Cable came into our life with the use of telegraph machines. The first submarine cables for telecommunications from 1851 were coated in a protective layer of a cousin of rubber called gutta percha. In 1795 , Don Francisco Salva presented a paper to the Academy of Science in Barcelona suggesting paper insulated cable can be used to transmit telegraph signals. In his words *:
" appears , little short of impossible to erect and maintain so many wires ( with the electro static telegraph system that he was contemplating, Salva would require 22 wires, one for each of the 22 letters of the telegraph alphabet) for even with the loftiest and most inaccessible supports, boys will manage to injure them; but as it is not necessary to keep them very far apart, they can be rolled together in one strong cable and placed at a great height.

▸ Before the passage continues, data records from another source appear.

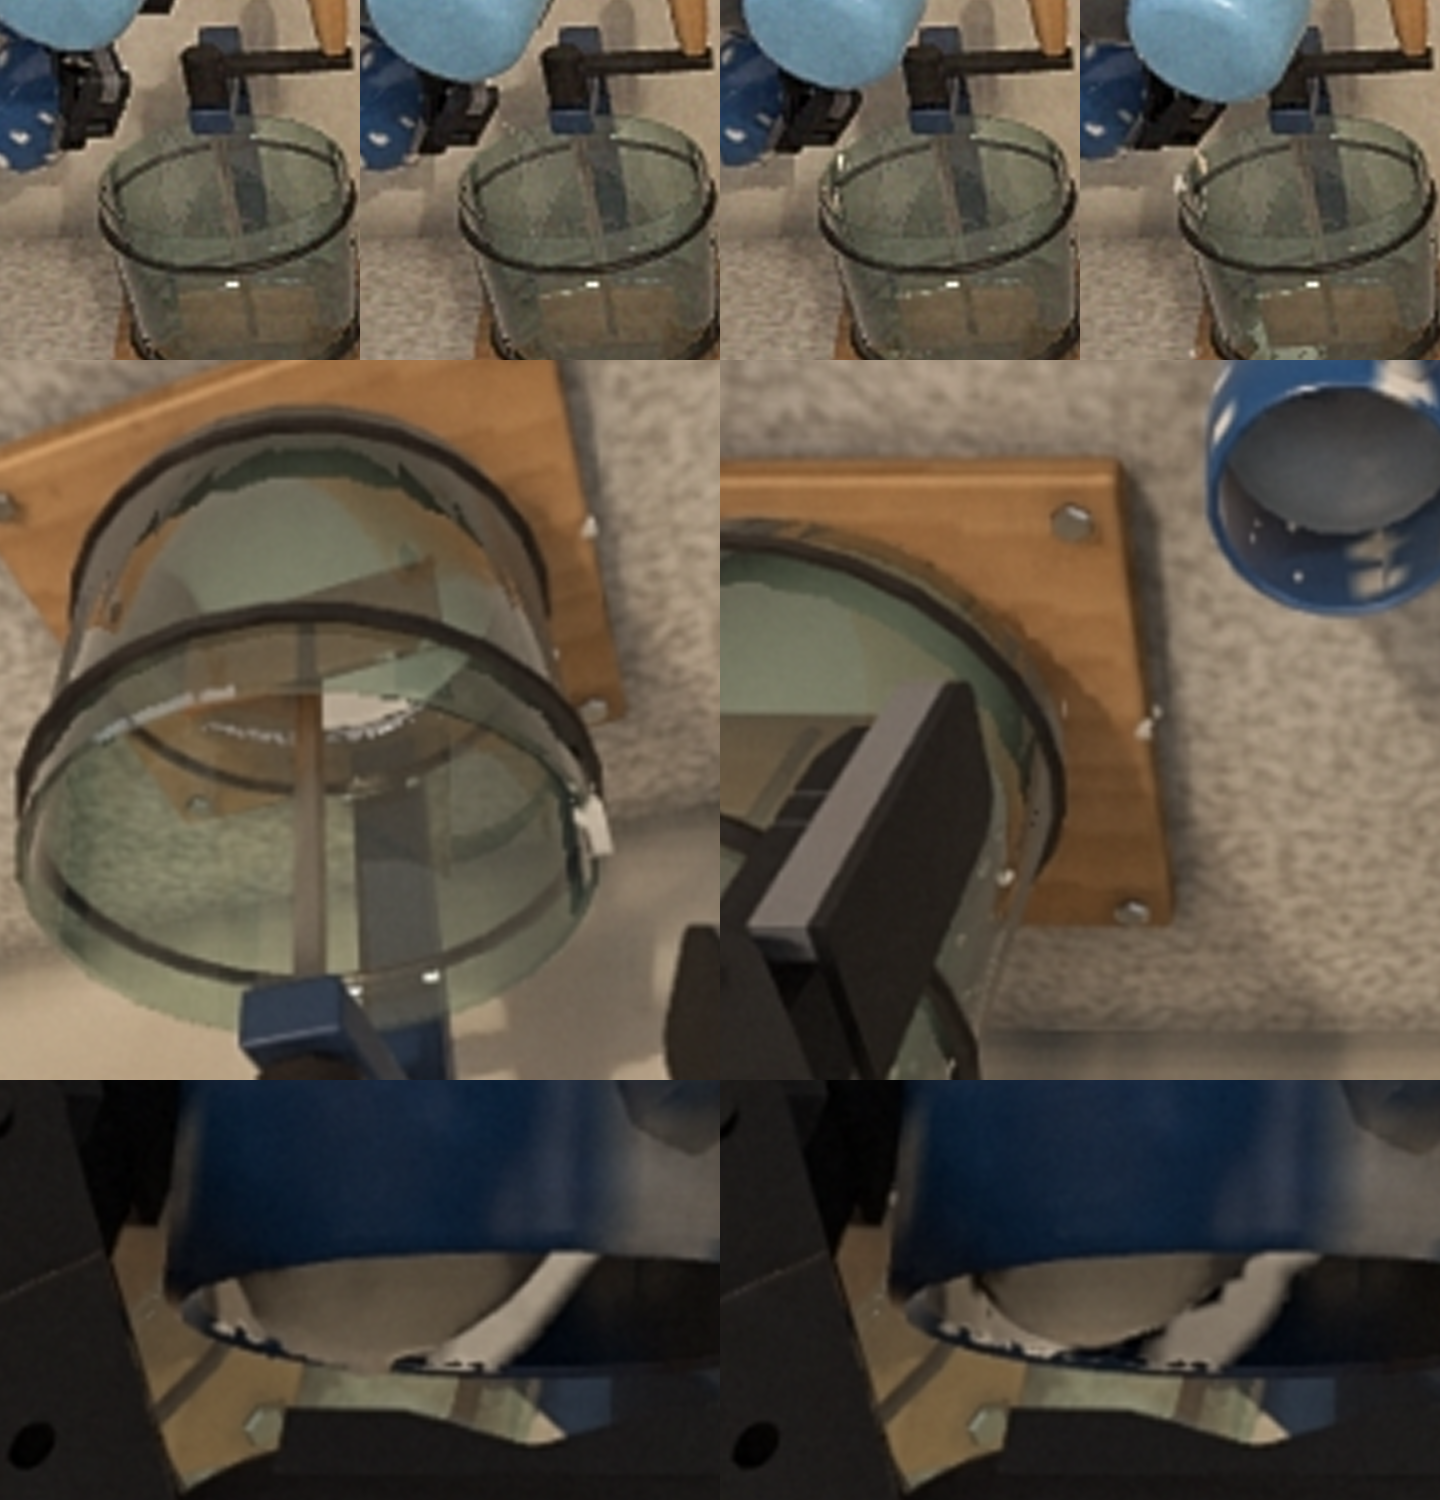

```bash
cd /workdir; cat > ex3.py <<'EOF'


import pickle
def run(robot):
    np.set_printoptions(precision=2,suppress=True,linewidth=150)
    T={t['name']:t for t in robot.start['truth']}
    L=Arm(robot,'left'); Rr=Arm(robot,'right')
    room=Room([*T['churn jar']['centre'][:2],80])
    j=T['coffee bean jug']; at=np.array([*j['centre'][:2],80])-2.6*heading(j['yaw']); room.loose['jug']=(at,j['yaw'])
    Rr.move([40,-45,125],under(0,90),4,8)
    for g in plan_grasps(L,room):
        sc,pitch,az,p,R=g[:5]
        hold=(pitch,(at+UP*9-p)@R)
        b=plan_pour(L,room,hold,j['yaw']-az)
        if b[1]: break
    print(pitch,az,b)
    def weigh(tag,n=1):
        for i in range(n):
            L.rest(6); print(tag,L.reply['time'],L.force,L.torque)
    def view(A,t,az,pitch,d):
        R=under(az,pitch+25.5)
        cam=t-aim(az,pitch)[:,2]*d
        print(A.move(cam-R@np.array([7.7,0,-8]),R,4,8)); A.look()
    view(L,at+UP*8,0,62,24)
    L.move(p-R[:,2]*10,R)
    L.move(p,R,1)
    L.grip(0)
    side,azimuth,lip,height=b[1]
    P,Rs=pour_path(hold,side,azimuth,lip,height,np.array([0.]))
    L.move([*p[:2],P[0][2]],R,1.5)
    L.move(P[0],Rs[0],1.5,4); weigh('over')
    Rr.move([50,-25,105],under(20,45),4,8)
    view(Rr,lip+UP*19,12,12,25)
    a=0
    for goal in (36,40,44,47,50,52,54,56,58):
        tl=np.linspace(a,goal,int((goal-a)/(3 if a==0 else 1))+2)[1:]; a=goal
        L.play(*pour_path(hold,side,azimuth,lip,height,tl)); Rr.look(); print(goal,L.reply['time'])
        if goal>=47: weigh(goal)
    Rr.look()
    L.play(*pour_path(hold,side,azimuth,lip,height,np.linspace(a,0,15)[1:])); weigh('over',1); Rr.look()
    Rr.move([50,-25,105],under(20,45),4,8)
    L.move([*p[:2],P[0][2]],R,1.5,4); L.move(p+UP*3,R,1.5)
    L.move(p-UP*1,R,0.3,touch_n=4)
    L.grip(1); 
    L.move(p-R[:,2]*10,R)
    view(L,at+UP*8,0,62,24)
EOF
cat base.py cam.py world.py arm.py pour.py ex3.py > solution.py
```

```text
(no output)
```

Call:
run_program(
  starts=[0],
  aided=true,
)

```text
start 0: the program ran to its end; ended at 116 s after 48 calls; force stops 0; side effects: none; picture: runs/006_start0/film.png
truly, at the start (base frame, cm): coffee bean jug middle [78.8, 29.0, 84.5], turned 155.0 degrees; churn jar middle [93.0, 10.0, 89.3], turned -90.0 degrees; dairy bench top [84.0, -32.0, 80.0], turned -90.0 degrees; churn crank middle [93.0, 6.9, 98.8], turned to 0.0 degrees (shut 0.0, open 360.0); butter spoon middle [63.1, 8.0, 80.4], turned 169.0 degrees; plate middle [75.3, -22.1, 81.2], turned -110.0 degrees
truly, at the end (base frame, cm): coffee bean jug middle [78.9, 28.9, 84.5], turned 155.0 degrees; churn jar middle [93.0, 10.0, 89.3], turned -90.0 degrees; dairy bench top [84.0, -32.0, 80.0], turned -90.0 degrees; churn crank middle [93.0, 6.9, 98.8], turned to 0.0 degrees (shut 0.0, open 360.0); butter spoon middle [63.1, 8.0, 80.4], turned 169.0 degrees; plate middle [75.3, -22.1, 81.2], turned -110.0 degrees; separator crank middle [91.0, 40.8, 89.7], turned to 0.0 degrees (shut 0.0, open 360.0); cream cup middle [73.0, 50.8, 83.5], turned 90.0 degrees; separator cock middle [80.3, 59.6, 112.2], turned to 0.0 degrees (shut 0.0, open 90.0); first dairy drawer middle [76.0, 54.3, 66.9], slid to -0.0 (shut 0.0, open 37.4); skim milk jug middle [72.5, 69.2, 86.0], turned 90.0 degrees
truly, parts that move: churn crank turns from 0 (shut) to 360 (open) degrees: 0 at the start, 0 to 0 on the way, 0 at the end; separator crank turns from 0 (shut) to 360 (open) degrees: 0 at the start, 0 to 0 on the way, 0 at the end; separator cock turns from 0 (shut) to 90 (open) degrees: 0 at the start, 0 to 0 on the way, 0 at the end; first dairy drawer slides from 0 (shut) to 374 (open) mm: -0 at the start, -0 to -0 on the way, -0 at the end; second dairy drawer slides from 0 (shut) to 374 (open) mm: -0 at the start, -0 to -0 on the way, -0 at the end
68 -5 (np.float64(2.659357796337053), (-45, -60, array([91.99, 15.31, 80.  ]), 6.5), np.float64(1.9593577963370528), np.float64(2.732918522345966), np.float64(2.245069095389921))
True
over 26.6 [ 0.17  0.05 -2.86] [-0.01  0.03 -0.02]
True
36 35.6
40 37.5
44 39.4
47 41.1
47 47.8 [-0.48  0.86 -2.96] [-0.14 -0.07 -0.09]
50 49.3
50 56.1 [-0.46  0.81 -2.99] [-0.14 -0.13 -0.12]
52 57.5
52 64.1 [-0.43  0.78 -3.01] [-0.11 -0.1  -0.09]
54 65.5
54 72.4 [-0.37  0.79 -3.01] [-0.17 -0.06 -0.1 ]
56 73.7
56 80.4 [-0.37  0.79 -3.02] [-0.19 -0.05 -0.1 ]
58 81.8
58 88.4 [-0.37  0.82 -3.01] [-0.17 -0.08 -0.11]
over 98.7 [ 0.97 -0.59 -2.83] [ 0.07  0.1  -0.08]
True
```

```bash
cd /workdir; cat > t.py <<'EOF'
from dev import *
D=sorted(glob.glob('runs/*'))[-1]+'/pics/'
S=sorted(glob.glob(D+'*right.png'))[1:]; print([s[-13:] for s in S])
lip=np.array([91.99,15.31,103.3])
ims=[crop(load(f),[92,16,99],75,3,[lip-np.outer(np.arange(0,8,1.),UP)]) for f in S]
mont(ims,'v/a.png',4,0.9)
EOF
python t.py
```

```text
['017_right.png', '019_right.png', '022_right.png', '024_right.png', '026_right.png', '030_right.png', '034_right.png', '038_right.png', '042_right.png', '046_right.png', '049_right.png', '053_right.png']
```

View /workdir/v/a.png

In the first trials made with cable of this kind , I covered each wire with paper coated with pitch or some other ideoelectric substance, then tying them together, I bound the whole with more paper, which eventually prevented any lateral escape of the electricity. In practice, the wire cable could be laid in subterranean tubes, which for greater insulation , should be covered with one or two coats of resin"
In fact , electric cable that we know today , was not much in use or in demand untill Belgian inventor Zénobe Gramme built first Dynamo in 1871.
This is Gramme's Dynamo in picture. It was an electric generator. Once electric current was generated, there was need for cable to transmit electric power. Ancestors of plastic coated cable were paper insulated - covered cables. In most countries , paper insulated telephone wires were still in use until 1970's. Today still paper insulated cables are in use for special applications since dielectric constant of pure cellulose is greater than one.
Eventhough Gutta Percha was used in early sub-marine telecommunication cables. It was not suitable for building wires. In 1882, When Mr. Thomas Edison developed first power distribution system in New York , used copper rods wrapped in jute. Vulcanised Rubber-insulated cable was used for 11,000 volt circuits in 1897 installed for the Niagara Falls power project.
In Mid 1920's PVC was innovated but it would not be used for cable insulation for another 30 years.
Mass-impregnated paper-insulated medium voltage cables were commercially practical by 1895. During World War II several varieties of synthetic rubber and polyethylene insulation were applied to cables
Typical residential and office construction in North America has gone through several technologies:
Early bare and cloth-covered wires installed with staples
1880s-1930s, using asphalt-saturated cloth or later rubber insulation
Rubber-insulated wires with jackets of woven cotton cloth (usually impregnated with tar), waxed paper filler - introduced in 1922
Early two-wire PVC-insulated cable, known by the genericized trademark "Romex", 1950s
Aluminum wire was used in the 1960s and 1970s as a cheap replacement for copper, but this is now considered unsafe due to corrosion. Some countries restrict use of aluminium conductors within the range of 2 kilometers from Sea-water.
Asbestos was used as an Insulatoion material in some cloth wires from the 1920s to 1970s.